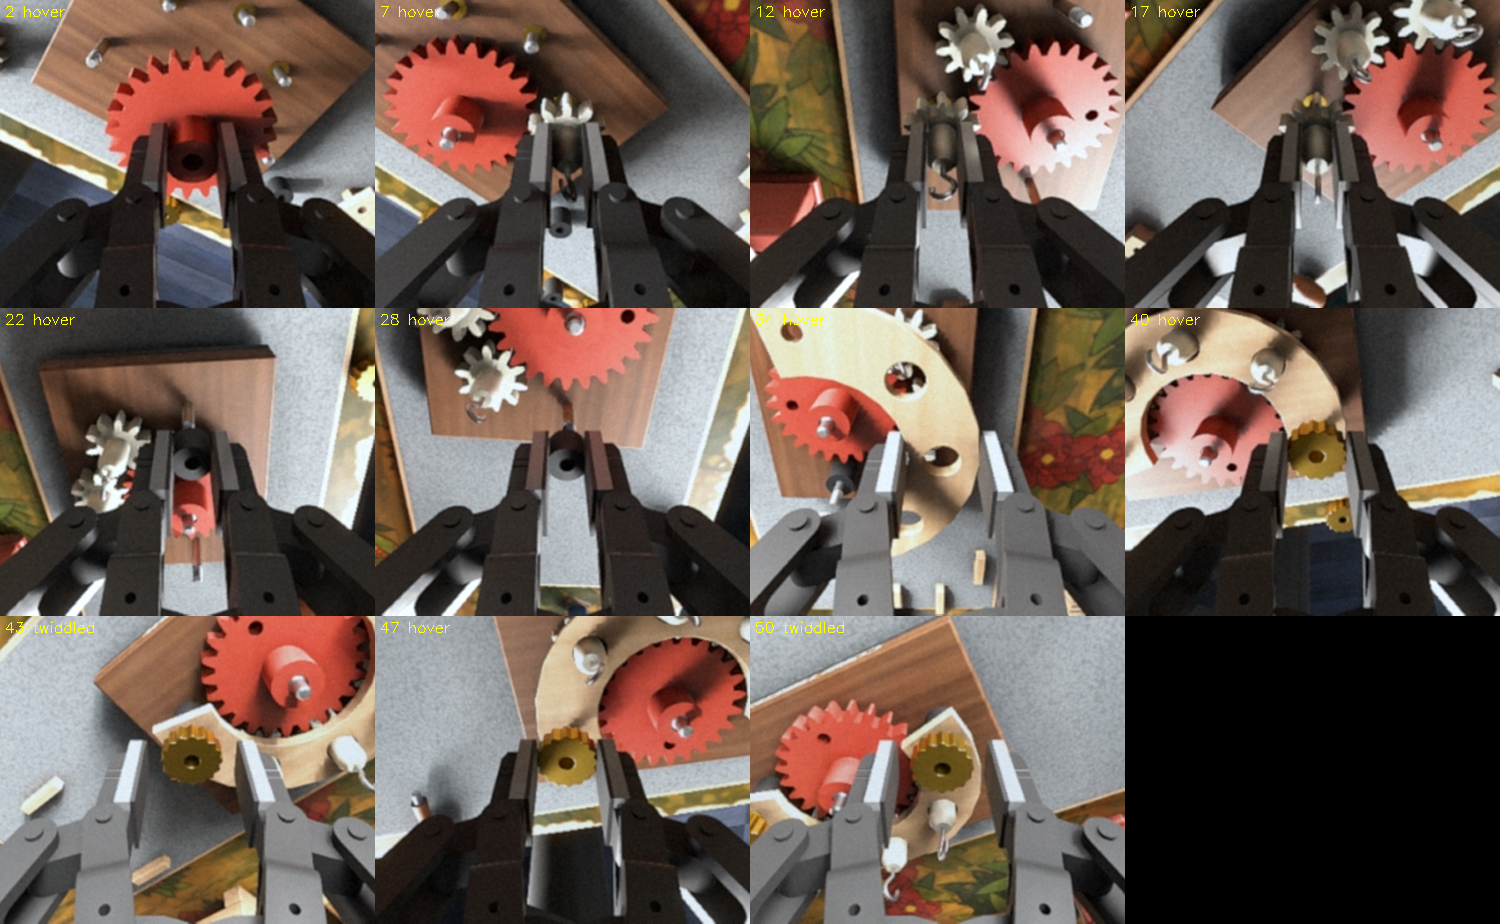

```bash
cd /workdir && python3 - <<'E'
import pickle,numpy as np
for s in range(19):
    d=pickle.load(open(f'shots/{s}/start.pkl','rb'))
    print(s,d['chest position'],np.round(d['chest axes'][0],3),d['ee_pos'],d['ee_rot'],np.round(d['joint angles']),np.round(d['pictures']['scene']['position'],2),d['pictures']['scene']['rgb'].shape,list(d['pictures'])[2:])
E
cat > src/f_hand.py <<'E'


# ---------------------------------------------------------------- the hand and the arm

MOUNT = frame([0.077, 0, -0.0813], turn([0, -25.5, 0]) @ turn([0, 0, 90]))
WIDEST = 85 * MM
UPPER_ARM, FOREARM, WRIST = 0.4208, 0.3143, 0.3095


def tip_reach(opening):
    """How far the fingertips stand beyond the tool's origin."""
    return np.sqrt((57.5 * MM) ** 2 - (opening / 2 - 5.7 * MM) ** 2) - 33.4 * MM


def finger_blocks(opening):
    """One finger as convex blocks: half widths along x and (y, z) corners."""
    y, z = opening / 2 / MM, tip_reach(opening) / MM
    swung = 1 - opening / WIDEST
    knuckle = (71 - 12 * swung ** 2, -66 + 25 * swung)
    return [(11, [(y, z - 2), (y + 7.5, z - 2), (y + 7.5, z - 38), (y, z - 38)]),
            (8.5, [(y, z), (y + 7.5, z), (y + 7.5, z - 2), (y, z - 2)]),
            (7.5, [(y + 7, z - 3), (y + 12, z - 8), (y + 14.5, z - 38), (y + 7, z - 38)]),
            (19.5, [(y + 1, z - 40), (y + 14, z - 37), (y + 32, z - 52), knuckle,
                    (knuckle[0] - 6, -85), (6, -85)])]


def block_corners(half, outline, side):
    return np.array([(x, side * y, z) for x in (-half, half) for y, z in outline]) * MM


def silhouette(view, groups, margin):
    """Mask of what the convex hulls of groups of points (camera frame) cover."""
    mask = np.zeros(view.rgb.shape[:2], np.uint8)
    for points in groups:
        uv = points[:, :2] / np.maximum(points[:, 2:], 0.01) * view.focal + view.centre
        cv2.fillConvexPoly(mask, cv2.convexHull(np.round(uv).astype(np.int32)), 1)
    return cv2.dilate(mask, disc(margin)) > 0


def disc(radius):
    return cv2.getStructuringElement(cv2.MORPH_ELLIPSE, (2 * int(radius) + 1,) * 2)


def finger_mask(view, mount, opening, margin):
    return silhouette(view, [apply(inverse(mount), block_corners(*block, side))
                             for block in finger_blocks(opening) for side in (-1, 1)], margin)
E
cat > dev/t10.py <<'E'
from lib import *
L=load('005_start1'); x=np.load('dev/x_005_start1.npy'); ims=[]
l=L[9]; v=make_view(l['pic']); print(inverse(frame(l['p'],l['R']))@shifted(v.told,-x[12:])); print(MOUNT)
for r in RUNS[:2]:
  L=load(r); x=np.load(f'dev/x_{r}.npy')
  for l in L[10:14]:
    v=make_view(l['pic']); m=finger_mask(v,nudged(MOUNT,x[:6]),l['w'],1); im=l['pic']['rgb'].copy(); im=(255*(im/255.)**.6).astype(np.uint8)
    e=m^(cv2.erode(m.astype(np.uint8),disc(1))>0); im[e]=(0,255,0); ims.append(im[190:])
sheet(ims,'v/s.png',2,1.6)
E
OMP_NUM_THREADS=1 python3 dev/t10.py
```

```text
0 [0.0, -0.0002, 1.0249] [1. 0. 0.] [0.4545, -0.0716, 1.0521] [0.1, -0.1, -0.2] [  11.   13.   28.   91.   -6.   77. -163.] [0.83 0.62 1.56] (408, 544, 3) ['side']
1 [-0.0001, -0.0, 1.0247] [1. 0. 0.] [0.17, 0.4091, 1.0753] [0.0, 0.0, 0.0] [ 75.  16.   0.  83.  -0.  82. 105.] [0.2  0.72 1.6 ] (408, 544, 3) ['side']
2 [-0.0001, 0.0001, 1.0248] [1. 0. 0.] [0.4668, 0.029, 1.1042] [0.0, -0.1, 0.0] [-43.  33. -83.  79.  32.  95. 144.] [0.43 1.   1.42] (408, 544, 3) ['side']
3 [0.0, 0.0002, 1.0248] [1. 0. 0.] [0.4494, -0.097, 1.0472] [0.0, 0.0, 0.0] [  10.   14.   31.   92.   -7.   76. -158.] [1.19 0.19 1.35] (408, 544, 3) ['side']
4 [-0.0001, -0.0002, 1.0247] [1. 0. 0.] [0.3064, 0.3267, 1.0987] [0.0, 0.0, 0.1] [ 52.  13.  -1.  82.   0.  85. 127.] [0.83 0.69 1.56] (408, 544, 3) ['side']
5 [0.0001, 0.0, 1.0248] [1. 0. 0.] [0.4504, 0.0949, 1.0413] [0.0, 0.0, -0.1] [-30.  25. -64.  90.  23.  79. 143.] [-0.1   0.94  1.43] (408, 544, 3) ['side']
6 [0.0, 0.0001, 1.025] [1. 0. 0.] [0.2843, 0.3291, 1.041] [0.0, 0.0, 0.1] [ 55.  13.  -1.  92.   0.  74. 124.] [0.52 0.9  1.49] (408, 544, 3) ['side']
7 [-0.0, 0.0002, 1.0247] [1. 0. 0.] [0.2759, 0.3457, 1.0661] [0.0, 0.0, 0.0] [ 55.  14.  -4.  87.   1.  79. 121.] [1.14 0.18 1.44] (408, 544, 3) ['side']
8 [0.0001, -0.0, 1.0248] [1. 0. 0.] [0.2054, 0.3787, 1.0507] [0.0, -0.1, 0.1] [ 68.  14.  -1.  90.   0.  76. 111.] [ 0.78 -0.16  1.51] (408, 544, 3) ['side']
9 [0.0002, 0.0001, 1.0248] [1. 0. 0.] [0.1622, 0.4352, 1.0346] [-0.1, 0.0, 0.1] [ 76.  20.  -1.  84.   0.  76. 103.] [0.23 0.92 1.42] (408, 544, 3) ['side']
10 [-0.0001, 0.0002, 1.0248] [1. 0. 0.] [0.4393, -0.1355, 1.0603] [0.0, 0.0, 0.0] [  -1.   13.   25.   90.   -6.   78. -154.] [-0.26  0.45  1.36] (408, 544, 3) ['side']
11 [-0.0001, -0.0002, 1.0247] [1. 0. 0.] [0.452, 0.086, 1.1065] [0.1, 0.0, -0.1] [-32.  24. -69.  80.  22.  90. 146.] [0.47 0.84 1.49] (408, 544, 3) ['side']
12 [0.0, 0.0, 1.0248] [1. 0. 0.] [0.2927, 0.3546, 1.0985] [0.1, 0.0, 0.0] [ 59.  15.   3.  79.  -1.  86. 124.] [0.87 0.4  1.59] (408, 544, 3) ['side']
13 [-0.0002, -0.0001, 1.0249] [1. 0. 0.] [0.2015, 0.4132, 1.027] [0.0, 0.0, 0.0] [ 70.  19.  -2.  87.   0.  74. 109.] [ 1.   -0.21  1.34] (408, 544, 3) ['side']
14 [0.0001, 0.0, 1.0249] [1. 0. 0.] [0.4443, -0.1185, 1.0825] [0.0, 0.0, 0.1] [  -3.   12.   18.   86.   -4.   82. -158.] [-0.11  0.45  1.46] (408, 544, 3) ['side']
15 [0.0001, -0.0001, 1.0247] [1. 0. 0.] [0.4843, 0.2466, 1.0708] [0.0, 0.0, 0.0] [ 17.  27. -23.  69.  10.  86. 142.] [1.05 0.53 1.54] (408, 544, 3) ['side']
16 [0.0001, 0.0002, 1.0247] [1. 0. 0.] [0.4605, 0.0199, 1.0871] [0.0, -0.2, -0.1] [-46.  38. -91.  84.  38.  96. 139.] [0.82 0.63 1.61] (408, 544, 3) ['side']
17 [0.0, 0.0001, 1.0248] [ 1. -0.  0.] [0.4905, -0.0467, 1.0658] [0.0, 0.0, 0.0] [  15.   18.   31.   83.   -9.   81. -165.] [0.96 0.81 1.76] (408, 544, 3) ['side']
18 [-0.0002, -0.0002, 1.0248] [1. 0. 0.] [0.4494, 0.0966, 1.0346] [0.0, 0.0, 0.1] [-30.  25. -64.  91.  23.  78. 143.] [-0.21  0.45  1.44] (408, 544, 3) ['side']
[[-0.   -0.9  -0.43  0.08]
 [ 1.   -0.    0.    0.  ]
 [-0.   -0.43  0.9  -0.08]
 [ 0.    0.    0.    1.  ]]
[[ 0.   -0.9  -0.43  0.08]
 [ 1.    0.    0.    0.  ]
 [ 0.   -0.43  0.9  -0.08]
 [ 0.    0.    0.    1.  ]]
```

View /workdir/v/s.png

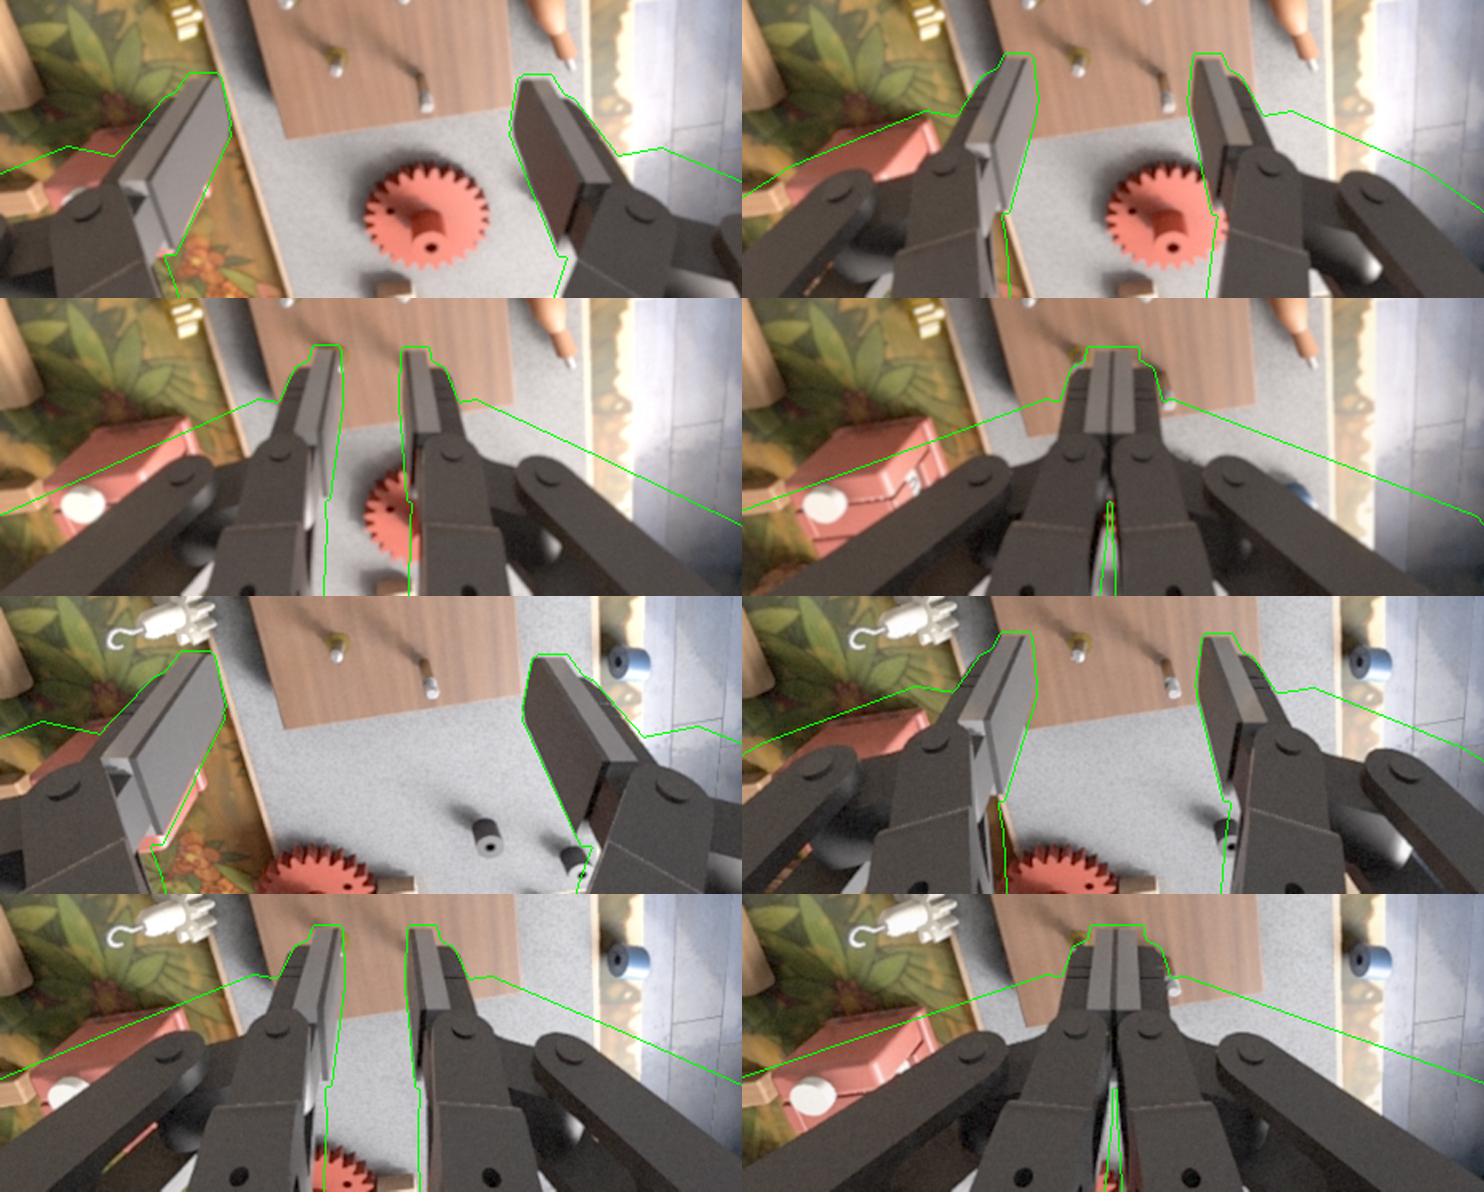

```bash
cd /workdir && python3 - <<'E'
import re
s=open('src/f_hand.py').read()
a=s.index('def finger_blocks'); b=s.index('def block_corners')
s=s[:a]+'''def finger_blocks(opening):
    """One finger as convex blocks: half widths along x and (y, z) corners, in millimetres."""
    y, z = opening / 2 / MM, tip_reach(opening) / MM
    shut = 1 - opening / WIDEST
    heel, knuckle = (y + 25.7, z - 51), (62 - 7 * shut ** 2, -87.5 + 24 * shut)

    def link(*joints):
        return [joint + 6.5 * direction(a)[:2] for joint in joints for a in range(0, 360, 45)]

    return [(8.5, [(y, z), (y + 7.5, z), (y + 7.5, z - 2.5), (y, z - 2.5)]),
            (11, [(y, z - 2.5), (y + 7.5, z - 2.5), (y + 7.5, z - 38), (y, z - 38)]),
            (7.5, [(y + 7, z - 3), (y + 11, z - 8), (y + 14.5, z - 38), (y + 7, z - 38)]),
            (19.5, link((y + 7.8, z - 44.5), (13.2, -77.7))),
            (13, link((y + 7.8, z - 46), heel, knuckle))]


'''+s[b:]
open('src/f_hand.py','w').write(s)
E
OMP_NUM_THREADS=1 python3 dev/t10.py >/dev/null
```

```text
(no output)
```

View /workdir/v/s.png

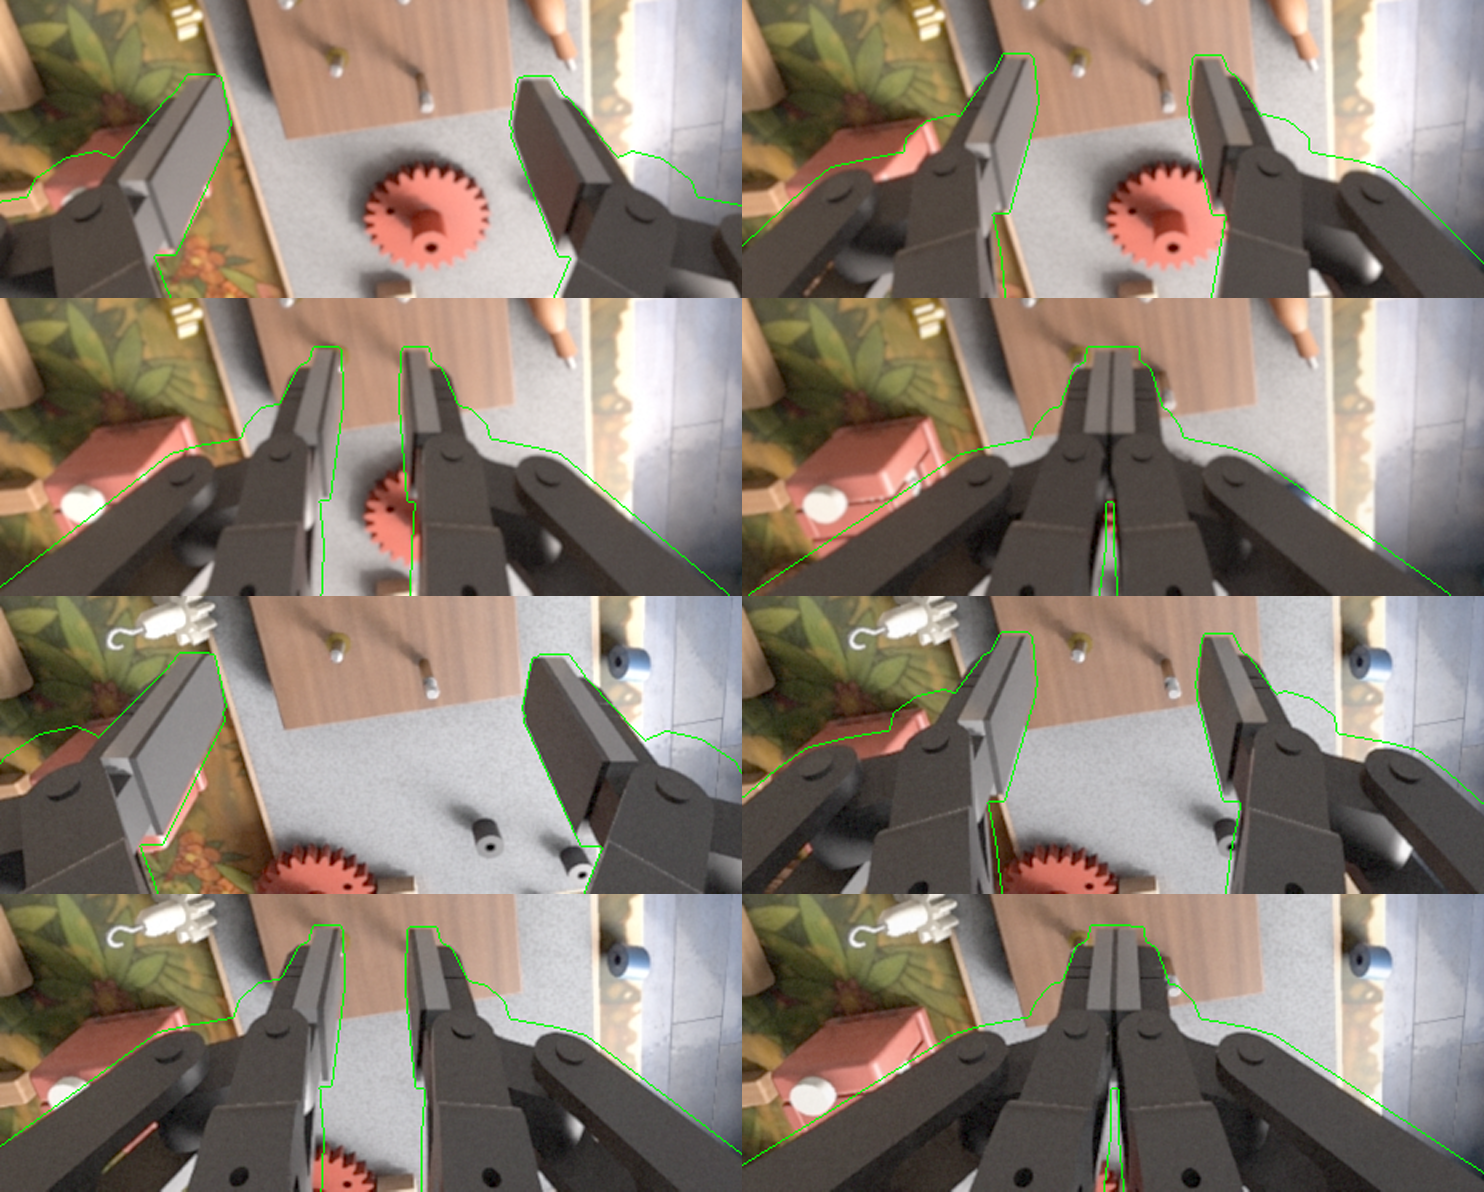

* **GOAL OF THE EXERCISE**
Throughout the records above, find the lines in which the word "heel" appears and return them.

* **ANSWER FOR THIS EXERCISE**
    heel, knuckle = (y + 25.7, z - 51), (62 - 7 * shut ** 2, -87.5 + 24 * shut)
            (13, link((y + 7.8, z - 46), heel, knuckle))]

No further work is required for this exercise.